Il nuovo decreto procede pertanto esattamente nella direzione inversa rispetto a quella che sarebbe auspicabile nell’interesse del bene comune di noi tutti. Anziché privatizzare l’acqua, trasformandola in una merce da vendere a caro prezzo, occorrerebbe infatti mantenere pubblica la gestione, migliorando la rete di distribuzione attraverso tutta una serie d’investimenti di risorse finalizzati a incrementare l’efficienza della rete idrica e dei depuratori, eliminando in questo modo gli sprechi ed i rischi d’inquinamento. In questo genere di opere, necessarie per il benessere della collettività, andrebbero investite le decine di miliardi di euro che invece attualmente vengono depauperati nella costruzione di grandi opere cementizie (TAV, Mose, nuove autostrade, megainceneritori ecc.) che risultano tanto dannose per l’ambiente quanto assolutamente inutili per i cittadini.

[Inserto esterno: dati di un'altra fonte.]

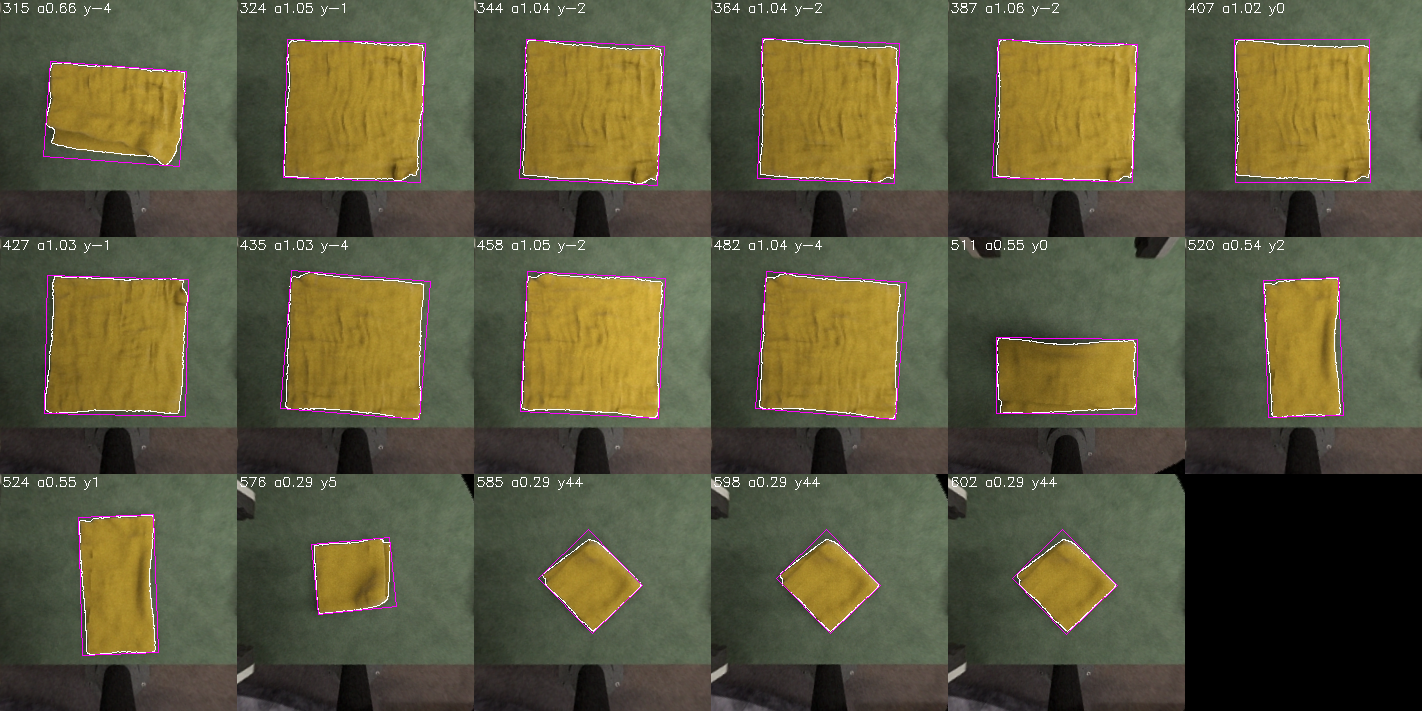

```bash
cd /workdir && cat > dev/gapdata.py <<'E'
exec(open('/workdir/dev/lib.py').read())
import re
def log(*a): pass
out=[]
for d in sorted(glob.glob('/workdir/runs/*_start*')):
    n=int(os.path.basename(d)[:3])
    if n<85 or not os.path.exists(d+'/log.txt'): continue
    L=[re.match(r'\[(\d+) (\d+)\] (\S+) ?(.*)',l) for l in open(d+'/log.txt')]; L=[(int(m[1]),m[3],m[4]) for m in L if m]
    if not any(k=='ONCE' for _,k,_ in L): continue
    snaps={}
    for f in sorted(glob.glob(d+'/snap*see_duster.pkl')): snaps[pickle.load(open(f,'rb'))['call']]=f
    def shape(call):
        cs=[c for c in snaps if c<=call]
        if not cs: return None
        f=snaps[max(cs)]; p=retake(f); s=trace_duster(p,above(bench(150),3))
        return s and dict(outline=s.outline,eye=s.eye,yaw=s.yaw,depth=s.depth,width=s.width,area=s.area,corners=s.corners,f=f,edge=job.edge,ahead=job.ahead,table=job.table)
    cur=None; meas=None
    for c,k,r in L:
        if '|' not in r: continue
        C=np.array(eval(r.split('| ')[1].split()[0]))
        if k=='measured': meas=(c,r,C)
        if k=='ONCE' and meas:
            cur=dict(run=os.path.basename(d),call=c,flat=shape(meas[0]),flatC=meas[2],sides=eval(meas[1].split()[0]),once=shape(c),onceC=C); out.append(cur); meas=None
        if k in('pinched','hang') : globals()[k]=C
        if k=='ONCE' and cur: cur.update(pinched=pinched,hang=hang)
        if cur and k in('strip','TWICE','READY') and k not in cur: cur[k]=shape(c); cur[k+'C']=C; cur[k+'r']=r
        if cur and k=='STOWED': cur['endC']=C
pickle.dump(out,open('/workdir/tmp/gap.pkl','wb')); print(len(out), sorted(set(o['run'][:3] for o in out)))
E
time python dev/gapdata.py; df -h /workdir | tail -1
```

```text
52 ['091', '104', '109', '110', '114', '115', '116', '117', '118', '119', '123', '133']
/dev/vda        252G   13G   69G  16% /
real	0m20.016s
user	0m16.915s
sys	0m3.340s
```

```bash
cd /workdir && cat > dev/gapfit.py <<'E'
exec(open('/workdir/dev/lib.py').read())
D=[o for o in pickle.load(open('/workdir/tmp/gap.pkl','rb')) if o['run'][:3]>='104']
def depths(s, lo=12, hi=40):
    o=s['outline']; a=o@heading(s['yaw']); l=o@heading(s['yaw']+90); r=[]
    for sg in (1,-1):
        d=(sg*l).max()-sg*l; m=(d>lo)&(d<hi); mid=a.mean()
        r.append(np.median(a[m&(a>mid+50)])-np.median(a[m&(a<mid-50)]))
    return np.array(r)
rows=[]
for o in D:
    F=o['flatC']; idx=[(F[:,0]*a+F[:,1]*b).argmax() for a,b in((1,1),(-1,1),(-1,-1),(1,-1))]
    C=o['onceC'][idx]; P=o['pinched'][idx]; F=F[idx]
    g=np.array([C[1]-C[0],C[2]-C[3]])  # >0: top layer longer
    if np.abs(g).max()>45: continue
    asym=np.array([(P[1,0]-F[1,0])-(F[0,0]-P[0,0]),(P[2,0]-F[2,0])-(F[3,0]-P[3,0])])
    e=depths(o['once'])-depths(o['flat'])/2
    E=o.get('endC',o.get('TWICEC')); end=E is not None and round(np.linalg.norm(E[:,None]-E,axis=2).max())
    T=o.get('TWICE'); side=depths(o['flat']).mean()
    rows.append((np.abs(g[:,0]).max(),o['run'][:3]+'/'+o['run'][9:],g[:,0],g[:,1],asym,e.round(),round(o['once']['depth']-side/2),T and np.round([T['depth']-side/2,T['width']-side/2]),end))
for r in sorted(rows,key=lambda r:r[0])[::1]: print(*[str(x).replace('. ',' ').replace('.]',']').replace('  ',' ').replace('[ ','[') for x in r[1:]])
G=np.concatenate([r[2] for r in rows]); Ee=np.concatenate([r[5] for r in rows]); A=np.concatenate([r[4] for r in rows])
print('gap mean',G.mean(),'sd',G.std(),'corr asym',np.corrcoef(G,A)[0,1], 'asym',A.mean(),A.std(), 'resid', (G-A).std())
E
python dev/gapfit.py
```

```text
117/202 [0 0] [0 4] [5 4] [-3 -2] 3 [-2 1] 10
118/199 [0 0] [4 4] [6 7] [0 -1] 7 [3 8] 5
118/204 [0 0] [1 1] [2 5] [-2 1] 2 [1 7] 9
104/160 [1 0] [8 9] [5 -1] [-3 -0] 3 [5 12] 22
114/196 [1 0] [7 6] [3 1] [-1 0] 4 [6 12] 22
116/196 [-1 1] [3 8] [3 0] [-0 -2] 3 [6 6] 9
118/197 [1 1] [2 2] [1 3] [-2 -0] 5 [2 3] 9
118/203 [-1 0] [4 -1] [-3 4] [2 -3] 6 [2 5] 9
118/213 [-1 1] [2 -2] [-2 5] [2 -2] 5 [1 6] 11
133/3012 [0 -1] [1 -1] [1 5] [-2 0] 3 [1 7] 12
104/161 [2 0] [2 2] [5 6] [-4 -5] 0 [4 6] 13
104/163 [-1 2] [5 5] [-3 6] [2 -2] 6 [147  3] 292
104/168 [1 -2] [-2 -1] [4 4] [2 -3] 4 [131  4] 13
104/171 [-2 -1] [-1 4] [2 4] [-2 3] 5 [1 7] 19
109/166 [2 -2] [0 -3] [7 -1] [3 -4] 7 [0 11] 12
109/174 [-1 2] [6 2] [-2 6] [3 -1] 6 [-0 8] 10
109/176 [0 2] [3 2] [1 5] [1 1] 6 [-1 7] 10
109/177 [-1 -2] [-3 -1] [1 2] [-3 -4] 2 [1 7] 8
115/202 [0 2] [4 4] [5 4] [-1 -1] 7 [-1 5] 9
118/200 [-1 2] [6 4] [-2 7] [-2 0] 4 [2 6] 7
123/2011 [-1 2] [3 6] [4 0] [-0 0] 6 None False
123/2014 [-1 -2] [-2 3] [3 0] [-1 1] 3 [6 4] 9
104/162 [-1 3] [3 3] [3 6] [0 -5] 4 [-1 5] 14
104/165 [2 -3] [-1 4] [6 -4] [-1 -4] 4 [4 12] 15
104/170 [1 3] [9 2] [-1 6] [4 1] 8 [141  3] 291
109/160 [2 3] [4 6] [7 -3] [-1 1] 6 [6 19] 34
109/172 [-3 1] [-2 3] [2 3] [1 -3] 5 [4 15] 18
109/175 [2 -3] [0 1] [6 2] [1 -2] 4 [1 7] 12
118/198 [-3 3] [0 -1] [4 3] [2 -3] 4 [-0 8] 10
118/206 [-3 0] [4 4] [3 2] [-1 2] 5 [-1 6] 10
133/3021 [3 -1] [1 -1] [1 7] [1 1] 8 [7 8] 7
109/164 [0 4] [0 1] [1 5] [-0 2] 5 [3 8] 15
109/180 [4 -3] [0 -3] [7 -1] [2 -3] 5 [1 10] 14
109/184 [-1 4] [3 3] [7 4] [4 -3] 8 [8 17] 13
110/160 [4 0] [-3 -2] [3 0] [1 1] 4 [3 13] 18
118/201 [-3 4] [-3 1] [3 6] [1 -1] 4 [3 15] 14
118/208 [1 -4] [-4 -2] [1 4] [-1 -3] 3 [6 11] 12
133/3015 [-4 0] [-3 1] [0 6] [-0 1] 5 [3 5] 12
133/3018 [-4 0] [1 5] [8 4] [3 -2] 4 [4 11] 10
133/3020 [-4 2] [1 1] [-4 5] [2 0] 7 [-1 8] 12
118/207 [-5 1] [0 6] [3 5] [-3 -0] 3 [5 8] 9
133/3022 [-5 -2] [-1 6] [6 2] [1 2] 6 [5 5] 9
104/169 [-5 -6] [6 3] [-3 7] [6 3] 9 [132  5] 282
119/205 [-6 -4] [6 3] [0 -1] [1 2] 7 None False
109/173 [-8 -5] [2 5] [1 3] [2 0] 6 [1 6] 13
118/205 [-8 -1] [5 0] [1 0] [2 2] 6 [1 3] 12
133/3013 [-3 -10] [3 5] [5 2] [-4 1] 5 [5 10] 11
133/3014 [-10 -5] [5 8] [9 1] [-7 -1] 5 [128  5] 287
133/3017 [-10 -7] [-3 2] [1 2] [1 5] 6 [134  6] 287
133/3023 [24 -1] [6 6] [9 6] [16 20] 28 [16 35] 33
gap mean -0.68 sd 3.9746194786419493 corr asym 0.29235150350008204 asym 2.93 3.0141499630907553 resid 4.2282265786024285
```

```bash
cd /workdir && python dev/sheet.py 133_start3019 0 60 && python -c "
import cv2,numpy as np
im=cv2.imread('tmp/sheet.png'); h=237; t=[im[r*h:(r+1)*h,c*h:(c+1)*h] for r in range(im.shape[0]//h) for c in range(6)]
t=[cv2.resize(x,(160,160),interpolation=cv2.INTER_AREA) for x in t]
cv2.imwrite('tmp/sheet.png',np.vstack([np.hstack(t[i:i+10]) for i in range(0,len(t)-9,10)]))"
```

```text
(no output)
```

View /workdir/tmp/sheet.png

La gestione pubblica, orientata ad ottenere la migliore qualità di servizio per il cittadino, anziché l’obbligo della creazione di un profitto, rappresenta l’unico sistema in grado di salvaguardare i diritti di ciascuno, garantendo a tutti l’accesso ad un bene indispensabile quale è l’acqua. In questo senso occorre muoversi senza esitazione, poiché lo spettro della privatizzazione dell’acqua rappresenta l’ultima frontiera sulla strada della mercificazione di tutto l’esistente e si tratta di una strada senza sbocco e senza ritorno.